WASHINGTON — The Obama administration on Thursday stepped up pressure on Haiti to resolve its disputed presidential election, with a top U.S. diplomat suggesting that the country risks losing international support without a credible fix to its political crisis.
The call comes as some observers suggest this week's re-emergence of one-time despot Jean-Claude "Baby Doc" Duvalier is clouding efforts to find a solution.
Duvalier's reason for returning to Haiti remains a mystery. Duvalier Thursday left the posh hotel he was living in for an undisclosed location. He remains in Haiti, where he's facing embezzlement, corruption and human rights abuse charges. The expired diplomatic passport he used to travel to Haiti after 25 years in exile has been seized by Haitian immigration authorities.
A number of human rights groups in Haiti called Thursday for his immediate detention, saying he "must indeed face justice for the numerous crimes that qualify as crimes against humanity."
In New York, Susan Rice, the U.S. ambassador to the United Nations, called on Haiti to "outline a very clear way forward that will lead promptly to the inauguration of a legitimate and democratically elected government."
"Sustained support from the international community, including the United States, will require a credible process that represents the will of the Haitian people, as expressed by their votes," Rice told a U.N. Security Council briefing on Haiti.
The U.S. is urging Haiti to accept the findings of an Organization of American States report that said the Nov. 28 election was flawed, Rice said. Preliminary election results had government-backed candidate Jude Celestine headed into a runoff with former first lady Mirlande Manigat. But according to the OAS report, the runoff should be between Manigat and musician Michel "Sweet Micky" Martelly.
Haitian Prime Minister Jean-Max Bellerive told McClatchy that Haiti is complying.
"We are following exactly the recommendations of the OAS mission," he said, adding that he doesn't "understand the pressure, unless somebody wants us to impose a specific result."
The Haitian government has disputed the OAS's findings as flawed, and Haitian electoral officials have said they're not bound by the OAS recommendation to drop the ruling party's candidate.
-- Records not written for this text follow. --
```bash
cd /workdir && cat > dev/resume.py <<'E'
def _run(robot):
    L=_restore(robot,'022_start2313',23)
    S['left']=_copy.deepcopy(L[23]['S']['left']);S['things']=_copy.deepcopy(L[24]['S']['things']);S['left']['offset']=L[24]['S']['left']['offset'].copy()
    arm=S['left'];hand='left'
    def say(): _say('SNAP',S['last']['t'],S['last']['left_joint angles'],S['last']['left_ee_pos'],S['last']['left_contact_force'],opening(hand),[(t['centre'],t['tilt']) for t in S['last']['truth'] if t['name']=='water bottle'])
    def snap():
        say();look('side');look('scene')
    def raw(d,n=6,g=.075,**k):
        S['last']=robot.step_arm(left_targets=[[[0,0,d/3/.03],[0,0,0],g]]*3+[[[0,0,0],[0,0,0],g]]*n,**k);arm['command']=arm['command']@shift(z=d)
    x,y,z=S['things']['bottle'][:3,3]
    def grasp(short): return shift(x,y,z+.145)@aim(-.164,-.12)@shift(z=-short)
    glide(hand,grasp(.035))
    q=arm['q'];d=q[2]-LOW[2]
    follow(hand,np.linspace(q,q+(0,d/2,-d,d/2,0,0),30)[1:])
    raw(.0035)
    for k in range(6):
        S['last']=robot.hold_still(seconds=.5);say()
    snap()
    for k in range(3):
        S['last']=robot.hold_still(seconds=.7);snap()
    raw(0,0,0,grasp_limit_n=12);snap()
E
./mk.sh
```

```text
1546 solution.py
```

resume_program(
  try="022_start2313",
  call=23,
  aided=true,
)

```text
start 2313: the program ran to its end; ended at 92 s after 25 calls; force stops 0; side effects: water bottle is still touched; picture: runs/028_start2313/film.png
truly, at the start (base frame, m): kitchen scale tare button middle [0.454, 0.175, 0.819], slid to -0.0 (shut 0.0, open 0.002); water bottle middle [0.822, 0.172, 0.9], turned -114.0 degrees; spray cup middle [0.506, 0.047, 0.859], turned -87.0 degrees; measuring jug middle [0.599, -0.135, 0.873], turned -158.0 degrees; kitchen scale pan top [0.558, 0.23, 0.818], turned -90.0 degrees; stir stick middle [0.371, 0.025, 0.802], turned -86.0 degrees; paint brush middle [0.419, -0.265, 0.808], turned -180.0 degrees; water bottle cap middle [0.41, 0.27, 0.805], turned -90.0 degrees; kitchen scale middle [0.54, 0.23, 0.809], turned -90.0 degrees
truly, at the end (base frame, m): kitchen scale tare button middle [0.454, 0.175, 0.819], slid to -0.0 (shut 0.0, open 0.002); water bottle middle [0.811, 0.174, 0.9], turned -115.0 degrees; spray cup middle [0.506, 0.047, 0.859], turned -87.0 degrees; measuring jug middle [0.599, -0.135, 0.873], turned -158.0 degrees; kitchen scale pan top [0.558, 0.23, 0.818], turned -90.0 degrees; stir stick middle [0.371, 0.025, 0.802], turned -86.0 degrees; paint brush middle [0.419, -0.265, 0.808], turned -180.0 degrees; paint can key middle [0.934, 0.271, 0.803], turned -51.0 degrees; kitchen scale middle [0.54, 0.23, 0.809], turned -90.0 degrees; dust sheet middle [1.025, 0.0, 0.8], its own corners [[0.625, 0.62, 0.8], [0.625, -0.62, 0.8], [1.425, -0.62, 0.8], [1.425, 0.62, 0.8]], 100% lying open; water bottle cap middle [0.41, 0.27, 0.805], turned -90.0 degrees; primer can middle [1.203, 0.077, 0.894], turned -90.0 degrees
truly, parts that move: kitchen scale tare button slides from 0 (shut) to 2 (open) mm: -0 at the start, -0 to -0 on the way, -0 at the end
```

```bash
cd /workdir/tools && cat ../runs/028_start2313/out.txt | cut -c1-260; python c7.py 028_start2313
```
The council has said it will publish final election results on Jan. 31.
The election process has been a point of contention between the Haitian government and some foreign diplomats who want to see the government immediately adopt the OAS recommendations. Some have questioned Washington's growing impatience, noting that electoral officials only received the OAS report this week.
The OAS has said privately and in public that Haiti should follow its electoral process. And the OAS report notes that the only way a change in candidates can take place is through the dispute phase. A second team of OAS experts is expected to arrive in Haiti this weekend to observe the dispute.
Regarding Duvalier, Rice noted that the U.S. is concerned about the "unpredictable impact" that his sudden return could have on Haiti's political situation.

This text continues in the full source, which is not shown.